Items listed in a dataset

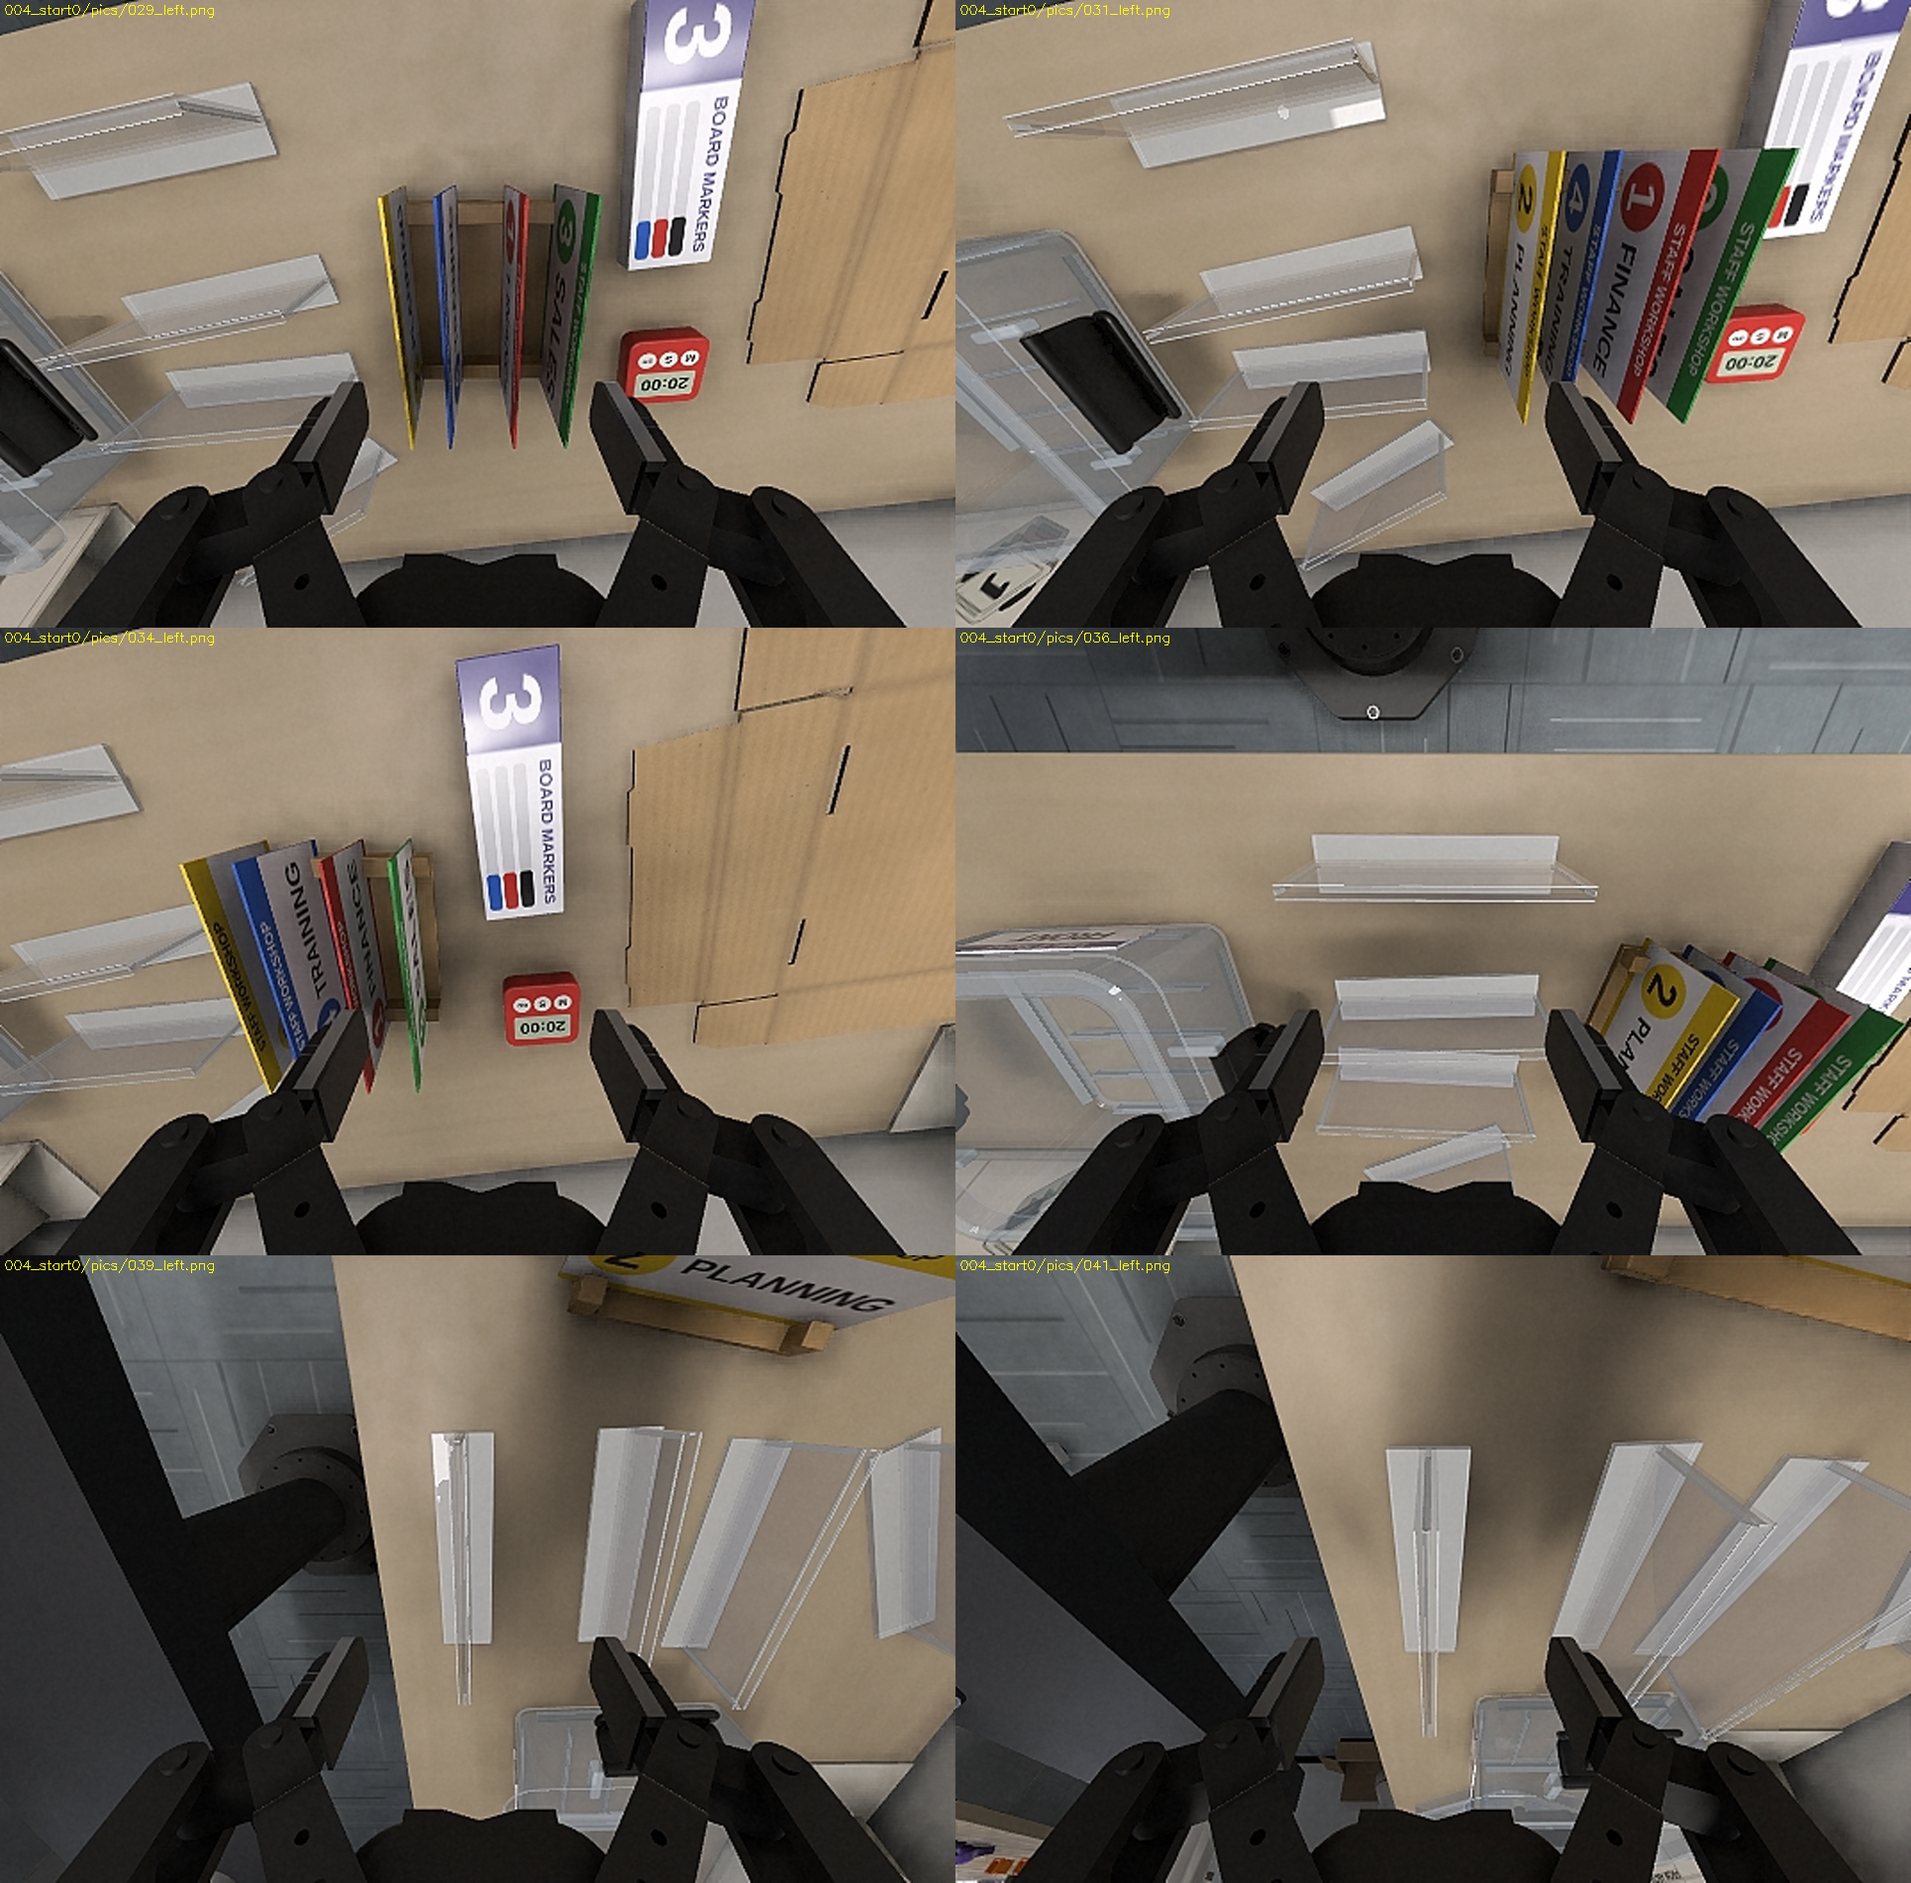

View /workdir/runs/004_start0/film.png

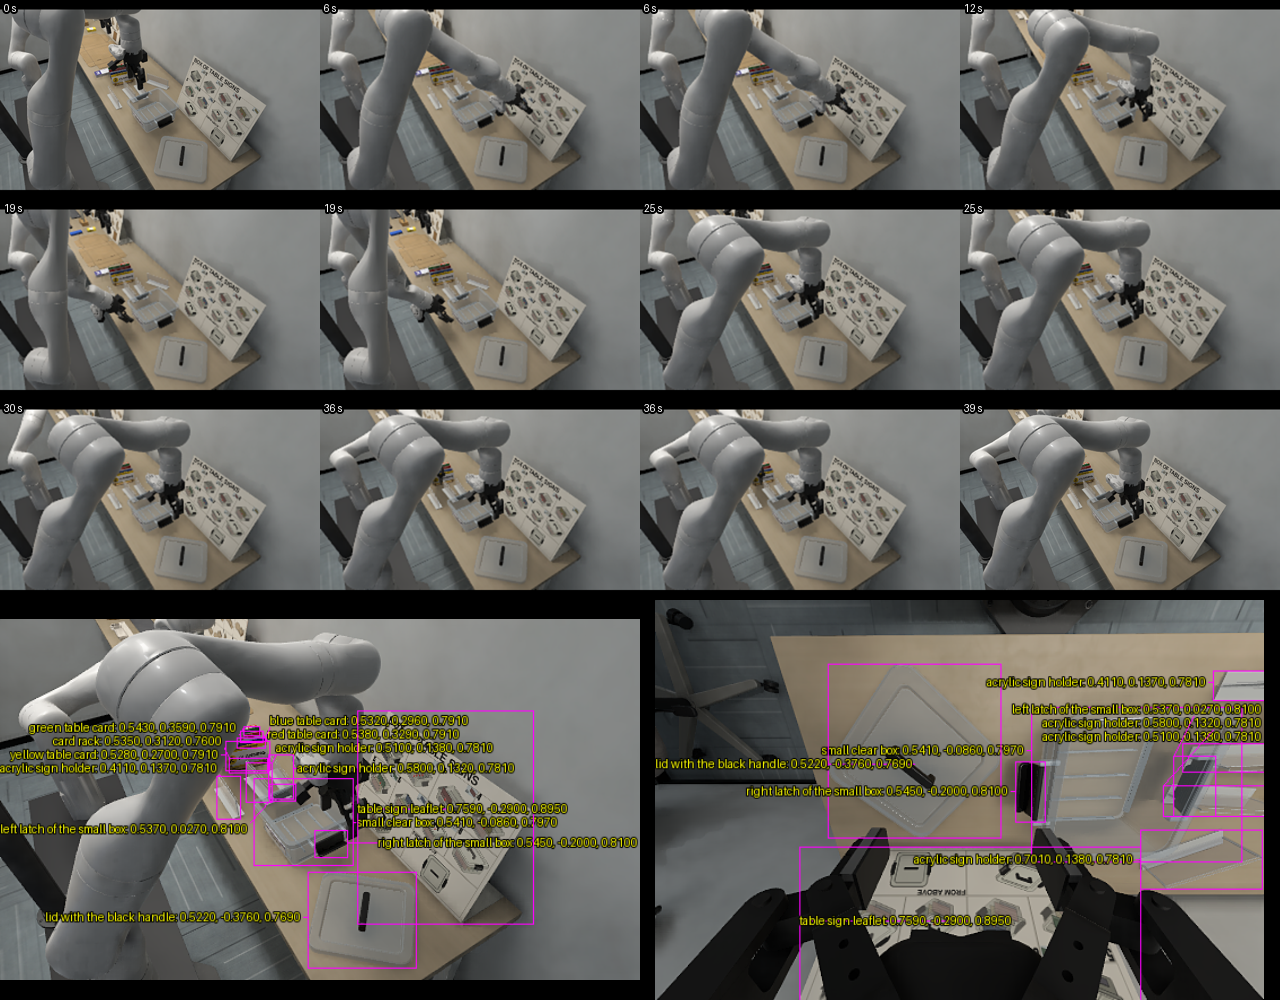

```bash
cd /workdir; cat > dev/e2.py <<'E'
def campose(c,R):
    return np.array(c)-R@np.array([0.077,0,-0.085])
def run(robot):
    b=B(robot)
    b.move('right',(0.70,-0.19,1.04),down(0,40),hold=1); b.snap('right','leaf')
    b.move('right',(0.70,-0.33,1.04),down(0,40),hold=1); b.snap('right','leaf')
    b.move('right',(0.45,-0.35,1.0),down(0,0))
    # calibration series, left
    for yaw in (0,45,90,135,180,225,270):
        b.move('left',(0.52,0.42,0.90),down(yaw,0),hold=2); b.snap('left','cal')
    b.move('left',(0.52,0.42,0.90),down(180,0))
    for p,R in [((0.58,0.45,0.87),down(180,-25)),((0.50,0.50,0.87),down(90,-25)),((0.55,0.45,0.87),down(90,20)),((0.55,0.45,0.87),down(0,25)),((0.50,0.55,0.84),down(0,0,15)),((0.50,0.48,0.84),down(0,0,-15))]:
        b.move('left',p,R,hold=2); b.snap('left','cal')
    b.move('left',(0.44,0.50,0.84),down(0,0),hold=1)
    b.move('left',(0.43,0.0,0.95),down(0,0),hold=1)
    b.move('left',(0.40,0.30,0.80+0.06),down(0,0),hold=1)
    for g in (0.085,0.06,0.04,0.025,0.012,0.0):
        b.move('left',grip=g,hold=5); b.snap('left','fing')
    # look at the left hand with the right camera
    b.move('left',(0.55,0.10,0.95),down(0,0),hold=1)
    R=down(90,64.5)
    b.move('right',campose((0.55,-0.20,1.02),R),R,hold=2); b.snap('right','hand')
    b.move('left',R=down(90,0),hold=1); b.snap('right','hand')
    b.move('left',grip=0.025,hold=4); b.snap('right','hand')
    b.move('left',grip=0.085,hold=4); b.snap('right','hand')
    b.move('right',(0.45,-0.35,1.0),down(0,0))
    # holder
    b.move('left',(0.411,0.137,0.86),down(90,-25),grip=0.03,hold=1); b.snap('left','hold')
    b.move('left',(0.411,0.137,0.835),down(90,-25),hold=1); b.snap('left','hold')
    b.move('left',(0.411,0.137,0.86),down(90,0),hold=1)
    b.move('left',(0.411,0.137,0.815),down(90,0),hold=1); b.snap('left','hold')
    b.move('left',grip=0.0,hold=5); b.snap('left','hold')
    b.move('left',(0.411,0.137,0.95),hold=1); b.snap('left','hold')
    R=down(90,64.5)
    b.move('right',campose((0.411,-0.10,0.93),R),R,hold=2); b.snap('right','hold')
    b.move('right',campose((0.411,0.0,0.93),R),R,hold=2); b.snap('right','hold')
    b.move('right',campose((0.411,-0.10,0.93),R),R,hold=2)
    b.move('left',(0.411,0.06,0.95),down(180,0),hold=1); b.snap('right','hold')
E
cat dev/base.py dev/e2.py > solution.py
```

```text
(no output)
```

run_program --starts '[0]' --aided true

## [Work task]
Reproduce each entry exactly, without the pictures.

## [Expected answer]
View /workdir/runs/004_start0/film.png


```bash
cd /workdir; cat > dev/e2.py <<'E'
def campose(c,R):
    return np.array(c)-R@np.array([0.077,0,-0.085])
def run(robot):
    b=B(robot)
    b.move('right',(0.70,-0.19,1.04),down(0,40),hold=1); b.snap('right','leaf')
    b.move('right',(0.70,-0.33,1.04),down(0,40),hold=1); b.snap('right','leaf')
    b.move('right',(0.45,-0.35,1.0),down(0,0))
    # calibration series, left
    for yaw in (0,45,90,135,180,225,270):
        b.move('left',(0.52,0.42,0.90),down(yaw,0),hold=2); b.snap('left','cal')
    b.move('left',(0.52,0.42,0.90),down(180,0))
    for p,R in [((0.58,0.45,0.87),down(180,-25)),((0.50,0.50,0.87),down(90,-25)),((0.55,0.45,0.87),down(90,20)),((0.55,0.45,0.87),down(0,25)),((0.50,0.55,0.84),down(0,0,15)),((0.50,0.48,0.84),down(0,0,-15))]:
        b.move('left',p,R,hold=2); b.snap('left','cal')
    b.move('left',(0.44,0.50,0.84),down(0,0),hold=1)
    b.move('left',(0.43,0.0,0.95),down(0,0),hold=1)
    b.move('left',(0.40,0.30,0.80+0.06),down(0,0),hold=1)
    for g in (0.085,0.06,0.04,0.025,0.012,0.0):
        b.move('left',grip=g,hold=5); b.snap('left','fing')
    # look at the left hand with the right camera
    b.move('left',(0.55,0.10,0.95),down(0,0),hold=1)
    R=down(90,64.5)
    b.move('right',campose((0.55,-0.20,1.02),R),R,hold=2); b.snap('right','hand')
    b.move('left',R=down(90,0),hold=1); b.snap('right','hand')
    b.move('left',grip=0.025,hold=4); b.snap('right','hand')
    b.move('left',grip=0.085,hold=4); b.snap('right','hand')
    b.move('right',(0.45,-0.35,1.0),down(0,0))
    # holder
    b.move('left',(0.411,0.137,0.86),down(90,-25),grip=0.03,hold=1); b.snap('left','hold')
    b.move('left',(0.411,0.137,0.835),down(90,-25),hold=1); b.snap('left','hold')
    b.move('left',(0.411,0.137,0.86),down(90,0),hold=1)
    b.move('left',(0.411,0.137,0.815),down(90,0),hold=1); b.snap('left','hold')
    b.move('left',grip=0.0,hold=5); b.snap('left','hold')
    b.move('left',(0.411,0.137,0.95),hold=1); b.snap('left','hold')
    R=down(90,64.5)
    b.move('right',campose((0.411,-0.10,0.93),R),R,hold=2); b.snap('right','hold')
    b.move('right',campose((0.411,0.0,0.93),R),R,hold=2); b.snap('right','hold')
    b.move('right',campose((0.411,-0.10,0.93),R),R,hold=2)
    b.move('left',(0.411,0.06,0.95),down(180,0),hold=1); b.snap('right','hold')
E
cat dev/base.py dev/e2.py > solution.py
```

```text
(no output)
```

run_program --starts '[0]' --aided true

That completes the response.